A Medical Device Daily
HearUSA (West Palm Beach, Florida) has completed a transaction with the holders of the company's 2003 subordinated convertible notes. The participating holders converted $5.4 million of the outstanding principal of the notes into shares of the company's common stock at $1.75 per share in accordance with the original agreement as contemplated by the notes.
The company made cash payments to the participating holders of notes for the remaining principal balance of $409,000, canceling such notes. One of the 2003 investors did not participate in the transaction. The company paid that investor $375,000 of principal, leaving about $42,000 in principal unpaid. As part of the transaction, the company adjusted the exercise price of the outstanding warrants held by the investors and the participating investors exercised all of those warrants for cash. The company issued 2.5 million warrant shares to those warrant holders and received about $1.7 million in cash.
The company will no longer be required to make quarterly principal payments in the amount of $625,000 plus interest to the 2003 note holders. It will have one final principal payment to the non-participating investor of about $42,000 in June 2007.
After making the various aforementioned payments, the company will receive net cash of about $1 million.
The conversion of 14 of the 15 units and the exercise of the warrants combined with the cash pay down will eliminate most of the non-cash debt discount amortization charges and the cash interest expense related to the financing in future periods, the company said. These expenses for 2006 totaled about $2.6 million, or 8 cents per common share. As a result of the transaction, the company will take a one-time final non-cash charge of about $2.4 million in 2Q07 resulting from the acceleration in the amortization of the debt discount related to the convertible notes for this transaction and the reduction in the price of the warrants to the investors, which accounted for about $1.4 million of the one-time charge.

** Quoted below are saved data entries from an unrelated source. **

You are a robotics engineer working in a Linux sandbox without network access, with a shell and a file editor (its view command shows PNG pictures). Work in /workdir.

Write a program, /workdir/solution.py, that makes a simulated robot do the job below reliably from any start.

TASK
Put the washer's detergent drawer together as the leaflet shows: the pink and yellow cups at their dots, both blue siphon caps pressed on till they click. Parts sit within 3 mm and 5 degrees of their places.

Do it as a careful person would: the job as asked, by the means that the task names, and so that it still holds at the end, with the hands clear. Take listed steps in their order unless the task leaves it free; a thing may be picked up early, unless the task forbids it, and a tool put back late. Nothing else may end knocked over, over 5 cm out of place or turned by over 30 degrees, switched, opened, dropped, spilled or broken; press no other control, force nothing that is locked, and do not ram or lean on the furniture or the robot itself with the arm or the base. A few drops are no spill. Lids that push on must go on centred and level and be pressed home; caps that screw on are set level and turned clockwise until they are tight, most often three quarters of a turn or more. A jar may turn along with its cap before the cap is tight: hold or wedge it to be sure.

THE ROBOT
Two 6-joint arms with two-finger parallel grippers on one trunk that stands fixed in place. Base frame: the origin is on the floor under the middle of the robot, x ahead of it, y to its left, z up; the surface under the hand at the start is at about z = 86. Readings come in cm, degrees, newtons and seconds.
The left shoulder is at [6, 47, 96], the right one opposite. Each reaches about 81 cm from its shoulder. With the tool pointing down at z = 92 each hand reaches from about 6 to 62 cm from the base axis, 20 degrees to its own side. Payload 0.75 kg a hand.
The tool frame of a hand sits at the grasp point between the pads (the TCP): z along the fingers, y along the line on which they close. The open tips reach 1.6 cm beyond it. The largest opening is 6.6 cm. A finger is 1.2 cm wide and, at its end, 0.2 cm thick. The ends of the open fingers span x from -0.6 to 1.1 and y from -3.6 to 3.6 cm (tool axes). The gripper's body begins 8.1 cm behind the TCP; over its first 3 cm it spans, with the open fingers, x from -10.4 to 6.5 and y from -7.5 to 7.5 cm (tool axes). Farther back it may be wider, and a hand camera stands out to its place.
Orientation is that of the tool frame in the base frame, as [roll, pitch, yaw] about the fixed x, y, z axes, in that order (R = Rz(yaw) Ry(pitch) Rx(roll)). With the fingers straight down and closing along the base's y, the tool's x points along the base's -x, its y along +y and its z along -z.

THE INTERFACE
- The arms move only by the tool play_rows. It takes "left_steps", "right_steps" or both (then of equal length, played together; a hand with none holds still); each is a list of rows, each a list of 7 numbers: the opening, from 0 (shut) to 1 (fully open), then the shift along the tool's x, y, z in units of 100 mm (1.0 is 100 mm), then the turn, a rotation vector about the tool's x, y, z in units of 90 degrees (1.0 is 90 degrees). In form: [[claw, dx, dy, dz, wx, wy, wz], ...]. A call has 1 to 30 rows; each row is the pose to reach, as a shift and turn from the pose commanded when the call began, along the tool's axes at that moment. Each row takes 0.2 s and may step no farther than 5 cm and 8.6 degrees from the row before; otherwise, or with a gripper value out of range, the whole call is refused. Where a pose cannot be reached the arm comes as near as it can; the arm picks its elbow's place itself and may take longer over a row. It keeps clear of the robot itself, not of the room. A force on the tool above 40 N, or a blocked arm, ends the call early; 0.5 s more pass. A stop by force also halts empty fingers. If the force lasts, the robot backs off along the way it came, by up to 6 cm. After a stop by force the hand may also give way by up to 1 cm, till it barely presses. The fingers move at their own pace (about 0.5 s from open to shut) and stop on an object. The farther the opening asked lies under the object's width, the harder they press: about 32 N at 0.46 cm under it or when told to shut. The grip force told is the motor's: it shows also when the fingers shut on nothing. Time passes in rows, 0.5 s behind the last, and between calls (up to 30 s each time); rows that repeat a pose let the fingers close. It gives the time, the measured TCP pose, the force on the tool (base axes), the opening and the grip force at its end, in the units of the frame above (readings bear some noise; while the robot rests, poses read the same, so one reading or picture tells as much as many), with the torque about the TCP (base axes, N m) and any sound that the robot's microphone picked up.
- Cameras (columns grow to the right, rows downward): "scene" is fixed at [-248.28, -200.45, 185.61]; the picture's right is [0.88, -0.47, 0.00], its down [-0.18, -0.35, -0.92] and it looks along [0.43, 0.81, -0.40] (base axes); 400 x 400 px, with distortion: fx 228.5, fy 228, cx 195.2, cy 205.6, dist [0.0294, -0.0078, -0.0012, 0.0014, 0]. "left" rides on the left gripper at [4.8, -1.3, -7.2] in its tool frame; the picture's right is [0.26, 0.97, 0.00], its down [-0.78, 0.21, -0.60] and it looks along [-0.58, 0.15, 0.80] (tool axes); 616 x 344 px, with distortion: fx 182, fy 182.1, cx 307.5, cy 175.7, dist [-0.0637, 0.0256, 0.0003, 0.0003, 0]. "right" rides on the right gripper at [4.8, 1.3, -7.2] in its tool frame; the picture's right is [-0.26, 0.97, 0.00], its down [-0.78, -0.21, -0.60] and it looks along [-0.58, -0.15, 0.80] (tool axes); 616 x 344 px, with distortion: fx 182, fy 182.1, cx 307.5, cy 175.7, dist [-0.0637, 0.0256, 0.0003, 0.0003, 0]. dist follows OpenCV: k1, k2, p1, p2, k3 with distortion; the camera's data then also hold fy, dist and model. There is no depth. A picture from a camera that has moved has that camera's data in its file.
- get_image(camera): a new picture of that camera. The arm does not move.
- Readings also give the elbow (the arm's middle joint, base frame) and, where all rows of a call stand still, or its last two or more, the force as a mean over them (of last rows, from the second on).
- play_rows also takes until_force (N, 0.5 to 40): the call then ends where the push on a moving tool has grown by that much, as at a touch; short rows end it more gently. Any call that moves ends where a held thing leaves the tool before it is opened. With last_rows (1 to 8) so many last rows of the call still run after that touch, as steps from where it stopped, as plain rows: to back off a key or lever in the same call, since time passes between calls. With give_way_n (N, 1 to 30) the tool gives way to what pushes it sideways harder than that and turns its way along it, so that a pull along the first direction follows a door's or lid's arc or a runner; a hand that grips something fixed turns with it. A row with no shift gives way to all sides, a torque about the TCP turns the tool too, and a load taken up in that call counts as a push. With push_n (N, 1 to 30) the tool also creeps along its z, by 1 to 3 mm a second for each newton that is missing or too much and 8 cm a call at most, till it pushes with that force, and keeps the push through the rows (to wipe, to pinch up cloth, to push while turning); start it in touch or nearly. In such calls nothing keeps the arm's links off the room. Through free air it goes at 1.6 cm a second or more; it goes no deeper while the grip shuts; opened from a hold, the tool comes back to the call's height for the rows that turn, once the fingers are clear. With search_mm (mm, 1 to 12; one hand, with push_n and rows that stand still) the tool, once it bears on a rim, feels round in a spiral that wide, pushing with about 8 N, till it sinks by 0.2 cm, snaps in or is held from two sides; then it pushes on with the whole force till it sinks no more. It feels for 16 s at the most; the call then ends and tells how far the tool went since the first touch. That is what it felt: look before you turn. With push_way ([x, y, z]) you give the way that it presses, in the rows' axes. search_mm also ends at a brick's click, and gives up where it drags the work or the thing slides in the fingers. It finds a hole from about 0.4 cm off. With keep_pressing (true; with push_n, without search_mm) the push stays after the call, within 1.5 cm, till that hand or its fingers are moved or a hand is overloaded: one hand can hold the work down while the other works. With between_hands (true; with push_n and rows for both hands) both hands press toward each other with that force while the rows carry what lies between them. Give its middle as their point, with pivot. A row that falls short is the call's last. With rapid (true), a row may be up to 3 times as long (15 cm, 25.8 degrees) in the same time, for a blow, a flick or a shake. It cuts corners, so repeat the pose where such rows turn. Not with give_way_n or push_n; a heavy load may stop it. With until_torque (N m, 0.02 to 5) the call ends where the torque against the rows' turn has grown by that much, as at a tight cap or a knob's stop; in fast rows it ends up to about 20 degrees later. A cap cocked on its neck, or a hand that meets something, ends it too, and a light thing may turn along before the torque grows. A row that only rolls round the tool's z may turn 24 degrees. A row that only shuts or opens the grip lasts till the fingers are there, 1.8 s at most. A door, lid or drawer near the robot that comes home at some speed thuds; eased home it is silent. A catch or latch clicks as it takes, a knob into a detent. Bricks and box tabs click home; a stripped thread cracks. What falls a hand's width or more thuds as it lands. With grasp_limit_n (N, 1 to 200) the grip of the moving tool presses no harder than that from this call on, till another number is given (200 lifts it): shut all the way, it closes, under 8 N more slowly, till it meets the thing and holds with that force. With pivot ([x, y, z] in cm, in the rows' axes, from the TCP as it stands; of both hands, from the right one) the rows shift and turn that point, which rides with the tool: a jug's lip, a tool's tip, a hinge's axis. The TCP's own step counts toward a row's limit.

"We are very pleased with this agreement as we believe it is a win-win situation for stockholders and the note holders alike," said Stephen Hansbrough, president/CEO of HearUSA. "Specifically, this deal is immediately accretive to the company as it eliminates the quarterly interest expense and non-cash charges related to the notes and brings in additional capital."
HearUSA provides hearing care to patients primarily through its company owned hearing care centers, which offer a complete range of hearing aids, with an emphasis on the latest digital technology. HearUSA Centers are located in California, Florida, New York, New Jersey, Massachusetts, Ohio, Michigan, and Missouri and the province of Ontario.